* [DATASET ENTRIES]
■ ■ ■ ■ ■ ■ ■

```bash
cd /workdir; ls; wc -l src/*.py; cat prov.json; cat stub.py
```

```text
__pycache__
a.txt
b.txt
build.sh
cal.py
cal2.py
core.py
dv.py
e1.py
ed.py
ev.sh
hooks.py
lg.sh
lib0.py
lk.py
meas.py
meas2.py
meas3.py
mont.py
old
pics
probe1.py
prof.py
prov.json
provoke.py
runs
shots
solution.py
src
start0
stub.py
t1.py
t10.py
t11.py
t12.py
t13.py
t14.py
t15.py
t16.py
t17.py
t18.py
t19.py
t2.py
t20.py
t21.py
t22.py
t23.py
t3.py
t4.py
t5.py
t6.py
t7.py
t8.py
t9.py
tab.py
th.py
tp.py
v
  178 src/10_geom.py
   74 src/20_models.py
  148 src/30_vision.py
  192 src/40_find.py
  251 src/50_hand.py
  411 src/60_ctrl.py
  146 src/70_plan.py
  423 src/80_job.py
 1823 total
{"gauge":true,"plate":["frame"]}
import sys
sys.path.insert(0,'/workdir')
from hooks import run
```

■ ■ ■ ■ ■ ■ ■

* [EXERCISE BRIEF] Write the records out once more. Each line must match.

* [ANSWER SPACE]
```bash
cd /workdir; ls; wc -l src/*.py; cat prov.json; cat stub.py
```

```text
__pycache__
a.txt
b.txt
build.sh
cal.py
cal2.py
core.py
dv.py
e1.py
ed.py
ev.sh
hooks.py
lg.sh
lib0.py
lk.py
meas.py
meas2.py
meas3.py
mont.py
old
pics
probe1.py
prof.py
prov.json
provoke.py
runs
shots
solution.py
src
start0
stub.py
t1.py
t10.py
t11.py
t12.py
t13.py
t14.py
t15.py
t16.py
t17.py
t18.py
t19.py
t2.py
t20.py
t21.py
t22.py
t23.py
t3.py
t4.py
t5.py
t6.py
t7.py
t8.py
t9.py
tab.py
th.py
tp.py
v
  178 src/10_geom.py
   74 src/20_models.py
  148 src/30_vision.py
  192 src/40_find.py
  251 src/50_hand.py
  411 src/60_ctrl.py
  146 src/70_plan.py
  423 src/80_job.py
 1823 total
{"gauge":true,"plate":["frame"]}
import sys
sys.path.insert(0,'/workdir')
from hooks import run
```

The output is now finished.